An increase in DNA methylation (also referred as DMM for differential methylation means) in the neoplastic tissue compared to its normal counterpart is observed throughout the locus, as evidenced by 8 significant differentially methylated CpG sites (7 p < 0.0001 and 1 p < 0.05) out of the 10 sites analyzed. Additionally, 2 out of 3 methylated sites located at the CpG island remain unchanged. It is worth to note that several CpG sites present an increased methylation variability (represented by the SD of the distribution of methylation) in tumor vs normal tissue. An increased variability in DNA methylation (also referred to as DMV for differential methylation variation) has been reported across cancer types (Hansen et al. [57], and later validations by independent groups using TCGA and other cohorts). Moreover, it is known that the majority of DMM sites identified by comparing normal vs tumor tissue are also DMV sites [58]. In agreement with these findings, several DMMs of the miR-130b/301b locus show DMVs with higher variation in tumor compared to normal tissue (Fig. 3a and Additional file 2: Figure S2).

The same analysis was performed in three other independent PrCa cohorts (GEO accession GSE52955 [29], GSE38240 [28], GSE76938 [30] in Additional file 2: Figure S2) yielding results almost identical to those obtained with TCGA-PRAD. We then analyzed PrCa cell line methylation datasets deposited at GEO (Accession: GSE34340 [31], GSE62053 [32] and GSE54758). In agreement with TCGA-PRAD, the miR-130b/301b cluster is globally less methylated in non-malignant PrECs and RWPE-1 than in malignant cell lines (LNCaP, DU145 and PC-3) and the methylation of the CpG island at the promoter is invariably low (Additional file 3: Figure S3).

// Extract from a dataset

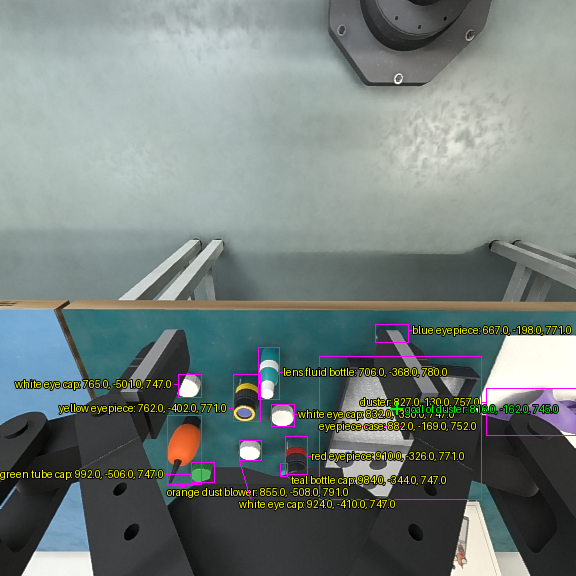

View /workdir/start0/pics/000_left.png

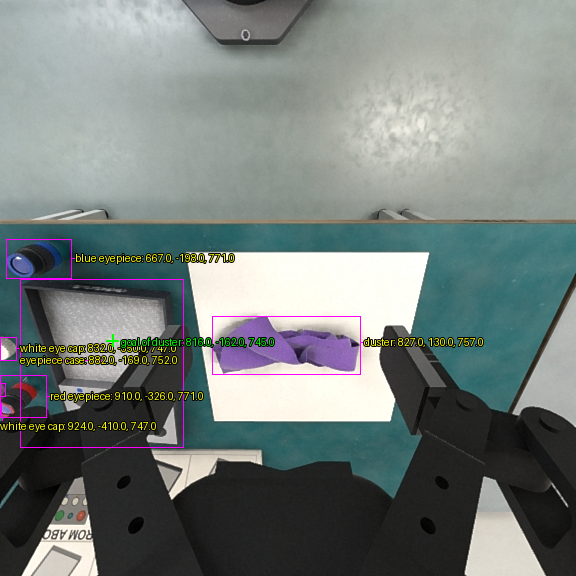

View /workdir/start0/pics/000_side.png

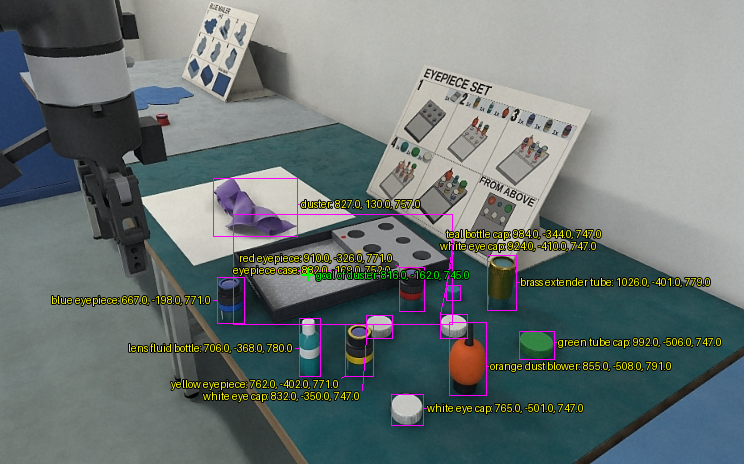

Although the epigenomic features of the region predict its active expression in normal and neoplastic prostate tissue, the global increase of its average DNA methylation in cancer may affect transcription. To assess this possibility, we used the TCGA-PRAD samples to determine if DNA methylation is associated with miR-130b level in the tissue. We observed a positive correlation for matched normal vs tumor tissue samples (r 0.4736, n = 35 shown in Fig. 3b) and for all the samples in the dataset (r 0.5242, n = 241, shown in Fig. 3c). These results favor a positive effect of DNA methylation on the transcription of this locus.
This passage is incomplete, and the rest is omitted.